Kepala Disnaker Jombang, Isawan Nanang Risdiyanto, menjelaskan bahwa pemerintah daerah tidak memiliki kewenangan untuk menginisiasi pembahasan UMK tanpa rambu-rambu dari provinsi. Menurutnya, pembahasan skala nasional dan provinsi masih berlangsung, termasuk penyelarasan dengan regulasi pengupahan terbaru.

Baca Juga

“Kami menunggu arahan dari Disnaker Jatim. Mereka sedang mengikuti proses pembahasan di tingkat pusat.
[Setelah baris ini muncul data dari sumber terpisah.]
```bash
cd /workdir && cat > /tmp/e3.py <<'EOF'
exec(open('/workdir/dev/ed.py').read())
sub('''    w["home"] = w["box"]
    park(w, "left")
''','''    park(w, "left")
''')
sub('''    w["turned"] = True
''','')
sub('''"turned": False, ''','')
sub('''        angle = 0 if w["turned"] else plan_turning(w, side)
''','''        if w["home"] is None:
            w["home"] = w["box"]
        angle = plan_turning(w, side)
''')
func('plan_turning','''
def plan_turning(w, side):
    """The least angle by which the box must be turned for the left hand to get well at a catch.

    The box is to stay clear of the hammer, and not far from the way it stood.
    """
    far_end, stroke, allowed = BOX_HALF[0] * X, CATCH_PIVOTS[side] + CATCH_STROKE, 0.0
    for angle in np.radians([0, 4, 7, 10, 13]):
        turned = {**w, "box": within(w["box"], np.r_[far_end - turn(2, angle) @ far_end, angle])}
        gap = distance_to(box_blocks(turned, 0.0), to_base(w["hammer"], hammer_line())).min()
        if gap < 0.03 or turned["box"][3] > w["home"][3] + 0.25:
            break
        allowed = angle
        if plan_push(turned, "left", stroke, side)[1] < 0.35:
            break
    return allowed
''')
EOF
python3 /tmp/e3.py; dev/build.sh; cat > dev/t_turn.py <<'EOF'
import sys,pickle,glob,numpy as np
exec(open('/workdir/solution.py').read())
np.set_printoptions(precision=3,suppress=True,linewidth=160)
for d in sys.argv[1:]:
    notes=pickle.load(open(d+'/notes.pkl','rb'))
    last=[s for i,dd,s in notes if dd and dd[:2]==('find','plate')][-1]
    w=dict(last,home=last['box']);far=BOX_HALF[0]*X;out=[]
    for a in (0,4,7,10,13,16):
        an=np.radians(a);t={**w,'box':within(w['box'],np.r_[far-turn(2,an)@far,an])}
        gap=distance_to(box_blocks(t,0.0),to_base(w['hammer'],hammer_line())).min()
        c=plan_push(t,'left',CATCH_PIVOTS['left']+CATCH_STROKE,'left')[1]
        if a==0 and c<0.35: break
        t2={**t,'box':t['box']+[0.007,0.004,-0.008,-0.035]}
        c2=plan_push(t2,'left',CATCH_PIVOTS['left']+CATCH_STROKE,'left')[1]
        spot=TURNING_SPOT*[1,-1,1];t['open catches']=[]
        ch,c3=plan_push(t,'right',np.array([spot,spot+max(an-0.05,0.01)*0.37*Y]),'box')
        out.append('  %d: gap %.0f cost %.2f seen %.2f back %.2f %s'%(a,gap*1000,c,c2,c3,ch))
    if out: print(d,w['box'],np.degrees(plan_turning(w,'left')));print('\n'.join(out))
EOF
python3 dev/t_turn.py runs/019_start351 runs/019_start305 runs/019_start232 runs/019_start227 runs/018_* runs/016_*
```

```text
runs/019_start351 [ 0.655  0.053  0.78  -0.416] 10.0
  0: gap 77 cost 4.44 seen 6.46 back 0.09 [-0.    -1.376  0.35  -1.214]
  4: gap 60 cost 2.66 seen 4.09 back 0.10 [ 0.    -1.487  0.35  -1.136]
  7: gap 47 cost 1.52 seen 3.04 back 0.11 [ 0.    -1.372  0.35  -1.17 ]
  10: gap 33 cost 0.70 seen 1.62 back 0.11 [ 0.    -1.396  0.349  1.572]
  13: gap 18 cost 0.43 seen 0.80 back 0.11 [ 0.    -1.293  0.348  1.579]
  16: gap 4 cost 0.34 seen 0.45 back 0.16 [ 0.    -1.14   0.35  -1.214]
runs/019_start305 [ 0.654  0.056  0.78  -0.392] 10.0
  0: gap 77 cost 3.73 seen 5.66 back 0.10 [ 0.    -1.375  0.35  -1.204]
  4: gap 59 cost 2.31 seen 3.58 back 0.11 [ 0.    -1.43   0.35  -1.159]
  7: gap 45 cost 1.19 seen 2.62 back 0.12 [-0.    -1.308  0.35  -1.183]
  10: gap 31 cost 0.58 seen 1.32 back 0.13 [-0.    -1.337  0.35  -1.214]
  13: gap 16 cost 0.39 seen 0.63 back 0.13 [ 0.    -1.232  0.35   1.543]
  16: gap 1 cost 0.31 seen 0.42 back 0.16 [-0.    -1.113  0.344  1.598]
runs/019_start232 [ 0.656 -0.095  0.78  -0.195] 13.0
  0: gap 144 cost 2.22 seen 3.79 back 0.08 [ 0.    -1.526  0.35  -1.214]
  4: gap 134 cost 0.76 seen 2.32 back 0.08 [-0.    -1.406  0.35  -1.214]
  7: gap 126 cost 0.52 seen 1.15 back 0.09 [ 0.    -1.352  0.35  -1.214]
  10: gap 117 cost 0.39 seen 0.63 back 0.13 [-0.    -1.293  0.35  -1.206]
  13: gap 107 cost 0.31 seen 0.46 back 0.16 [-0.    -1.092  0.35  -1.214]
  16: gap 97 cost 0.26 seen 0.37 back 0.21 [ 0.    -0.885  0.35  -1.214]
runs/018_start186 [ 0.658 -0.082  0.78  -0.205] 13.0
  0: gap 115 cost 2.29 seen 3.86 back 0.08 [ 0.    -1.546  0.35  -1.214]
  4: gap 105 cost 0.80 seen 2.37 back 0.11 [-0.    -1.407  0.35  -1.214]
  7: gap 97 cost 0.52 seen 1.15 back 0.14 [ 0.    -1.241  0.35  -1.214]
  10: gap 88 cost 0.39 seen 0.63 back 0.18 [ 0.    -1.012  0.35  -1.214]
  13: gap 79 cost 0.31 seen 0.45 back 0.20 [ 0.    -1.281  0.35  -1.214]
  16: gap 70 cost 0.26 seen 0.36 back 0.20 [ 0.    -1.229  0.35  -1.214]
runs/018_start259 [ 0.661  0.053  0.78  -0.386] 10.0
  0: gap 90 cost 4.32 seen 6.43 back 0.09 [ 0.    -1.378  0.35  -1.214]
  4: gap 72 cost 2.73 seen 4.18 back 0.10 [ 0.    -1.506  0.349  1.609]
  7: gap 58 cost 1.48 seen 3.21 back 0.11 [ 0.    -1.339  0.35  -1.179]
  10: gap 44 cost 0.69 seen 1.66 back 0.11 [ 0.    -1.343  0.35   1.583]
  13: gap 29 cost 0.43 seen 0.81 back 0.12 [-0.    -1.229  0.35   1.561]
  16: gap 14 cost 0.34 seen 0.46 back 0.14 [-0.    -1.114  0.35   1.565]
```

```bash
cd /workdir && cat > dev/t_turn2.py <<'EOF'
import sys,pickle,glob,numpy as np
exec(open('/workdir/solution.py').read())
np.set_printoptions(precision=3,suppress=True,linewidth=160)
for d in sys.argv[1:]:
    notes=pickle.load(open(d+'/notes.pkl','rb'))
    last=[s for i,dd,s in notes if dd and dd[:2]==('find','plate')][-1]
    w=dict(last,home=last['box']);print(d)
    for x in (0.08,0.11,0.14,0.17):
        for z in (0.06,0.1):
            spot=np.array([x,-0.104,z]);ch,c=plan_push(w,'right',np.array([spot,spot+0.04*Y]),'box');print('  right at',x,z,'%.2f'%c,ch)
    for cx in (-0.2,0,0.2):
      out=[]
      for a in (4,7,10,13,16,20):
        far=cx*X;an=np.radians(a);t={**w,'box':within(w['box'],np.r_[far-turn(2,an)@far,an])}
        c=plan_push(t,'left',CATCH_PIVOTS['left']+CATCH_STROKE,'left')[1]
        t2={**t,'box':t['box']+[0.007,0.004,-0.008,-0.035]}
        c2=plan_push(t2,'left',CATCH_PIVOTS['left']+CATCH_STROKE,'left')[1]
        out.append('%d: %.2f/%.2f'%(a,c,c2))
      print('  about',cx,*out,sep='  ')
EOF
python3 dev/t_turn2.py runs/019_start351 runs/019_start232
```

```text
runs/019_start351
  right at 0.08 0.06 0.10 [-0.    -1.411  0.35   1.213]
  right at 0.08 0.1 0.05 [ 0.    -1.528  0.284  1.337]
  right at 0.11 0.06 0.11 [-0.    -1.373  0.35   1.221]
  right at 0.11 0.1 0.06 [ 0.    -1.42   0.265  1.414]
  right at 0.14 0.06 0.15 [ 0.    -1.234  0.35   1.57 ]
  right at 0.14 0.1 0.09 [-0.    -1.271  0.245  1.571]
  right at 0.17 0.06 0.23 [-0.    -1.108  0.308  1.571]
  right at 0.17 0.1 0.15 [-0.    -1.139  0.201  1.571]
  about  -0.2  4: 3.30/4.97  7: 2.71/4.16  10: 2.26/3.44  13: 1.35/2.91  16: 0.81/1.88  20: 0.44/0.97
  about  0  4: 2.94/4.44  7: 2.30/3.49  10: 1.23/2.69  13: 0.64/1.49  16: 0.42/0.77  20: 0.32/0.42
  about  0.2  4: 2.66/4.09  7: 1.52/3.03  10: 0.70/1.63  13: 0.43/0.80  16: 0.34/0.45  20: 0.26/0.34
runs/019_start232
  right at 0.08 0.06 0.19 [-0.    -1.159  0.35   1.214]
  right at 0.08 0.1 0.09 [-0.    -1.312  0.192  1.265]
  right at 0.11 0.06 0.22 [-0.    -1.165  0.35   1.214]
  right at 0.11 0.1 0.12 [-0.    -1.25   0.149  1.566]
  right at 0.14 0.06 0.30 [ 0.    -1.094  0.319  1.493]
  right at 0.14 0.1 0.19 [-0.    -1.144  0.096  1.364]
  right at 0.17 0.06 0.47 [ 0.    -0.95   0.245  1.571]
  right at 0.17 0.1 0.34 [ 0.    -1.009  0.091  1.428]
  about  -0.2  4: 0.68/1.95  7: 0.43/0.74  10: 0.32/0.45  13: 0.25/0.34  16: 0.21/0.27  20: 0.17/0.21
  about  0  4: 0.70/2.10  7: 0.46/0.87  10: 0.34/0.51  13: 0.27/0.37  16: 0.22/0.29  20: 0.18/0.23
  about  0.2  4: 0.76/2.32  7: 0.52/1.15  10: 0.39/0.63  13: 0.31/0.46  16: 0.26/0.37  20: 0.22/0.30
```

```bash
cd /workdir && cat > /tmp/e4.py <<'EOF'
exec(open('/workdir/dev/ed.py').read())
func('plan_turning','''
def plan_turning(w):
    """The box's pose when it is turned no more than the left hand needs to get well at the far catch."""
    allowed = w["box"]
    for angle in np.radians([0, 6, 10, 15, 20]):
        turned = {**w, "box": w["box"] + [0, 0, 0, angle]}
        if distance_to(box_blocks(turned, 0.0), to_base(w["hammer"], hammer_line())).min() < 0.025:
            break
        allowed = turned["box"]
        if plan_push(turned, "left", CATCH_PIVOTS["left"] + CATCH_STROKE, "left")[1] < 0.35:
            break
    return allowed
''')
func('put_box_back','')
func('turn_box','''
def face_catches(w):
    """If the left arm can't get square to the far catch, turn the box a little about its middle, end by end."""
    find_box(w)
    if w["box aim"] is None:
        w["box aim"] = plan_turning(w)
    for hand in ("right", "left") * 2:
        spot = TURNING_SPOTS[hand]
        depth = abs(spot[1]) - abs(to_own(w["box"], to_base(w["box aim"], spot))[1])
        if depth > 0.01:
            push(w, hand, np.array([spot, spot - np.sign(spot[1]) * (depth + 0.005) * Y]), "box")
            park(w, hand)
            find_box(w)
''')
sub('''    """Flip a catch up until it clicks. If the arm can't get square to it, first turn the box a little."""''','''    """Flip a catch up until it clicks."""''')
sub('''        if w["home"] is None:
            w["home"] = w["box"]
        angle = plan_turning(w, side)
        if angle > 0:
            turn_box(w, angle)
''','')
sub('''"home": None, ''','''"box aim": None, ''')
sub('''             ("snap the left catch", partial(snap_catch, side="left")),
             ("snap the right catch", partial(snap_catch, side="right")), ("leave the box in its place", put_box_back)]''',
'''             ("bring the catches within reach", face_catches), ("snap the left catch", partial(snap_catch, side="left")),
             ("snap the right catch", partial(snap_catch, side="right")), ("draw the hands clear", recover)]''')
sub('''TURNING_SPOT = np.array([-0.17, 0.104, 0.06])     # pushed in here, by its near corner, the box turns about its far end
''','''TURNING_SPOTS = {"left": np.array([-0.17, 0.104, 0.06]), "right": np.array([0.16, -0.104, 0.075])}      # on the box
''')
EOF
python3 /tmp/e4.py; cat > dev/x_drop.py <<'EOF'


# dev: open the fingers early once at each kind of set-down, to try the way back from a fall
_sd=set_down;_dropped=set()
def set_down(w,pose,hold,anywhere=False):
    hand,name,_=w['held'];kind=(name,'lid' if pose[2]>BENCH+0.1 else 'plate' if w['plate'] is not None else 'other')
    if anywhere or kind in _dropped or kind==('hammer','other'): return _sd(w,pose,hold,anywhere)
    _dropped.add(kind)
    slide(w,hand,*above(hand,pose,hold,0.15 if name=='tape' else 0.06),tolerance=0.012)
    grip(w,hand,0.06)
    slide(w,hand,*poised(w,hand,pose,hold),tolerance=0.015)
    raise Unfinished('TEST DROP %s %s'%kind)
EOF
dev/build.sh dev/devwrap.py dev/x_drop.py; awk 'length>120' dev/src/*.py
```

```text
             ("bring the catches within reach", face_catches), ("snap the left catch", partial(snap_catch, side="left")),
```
Kalau sudah ada petunjuk, kami langsung bergerak,” ujarnya, Rabu (26/11/2025).

Isawan menegaskan bahwa penetapan UMK harus merujuk pada formula yang ditetapkan pemerintah, sebagaimana yang sebelumnya diterapkan dalam penetapan UMK 2025. Setelah arahan turun, barulah Disnaker Jombang dapat menggelar rapat bersama Dewan Pengupahan yang melibatkan perwakilan pekerja, pengusaha, dan unsur akademisi.

Ia memastikan bahwa mekanisme pembahasan akan tetap berjalan secara terbuka dan mempertimbangkan kondisi ekonomi terkini di daerah.

Terkait besaran kenaikan UMK, Isawan memilih menahan diri untuk tidak mengeluarkan prediksi apa pun sebelum regulasi resmi ditetapkan. Namun demikian, ia mengakui bahwa kecenderungan kenaikan upah hampir selalu terjadi setiap tahun.

“Soal besaran kami belum bisa bicara. Namun secara prosedural, biasanya memang ada kenaikan,” katanya.

Dengan belum turunnya instruksi dari provinsi, jadwal pembahasan UMK Jombang 2026 pun otomatis mundur. Pemerintah daerah kini hanya menunggu kejelasan dari Pemprov Jatim untuk memulai proses penetapan upah minimum tahun depan.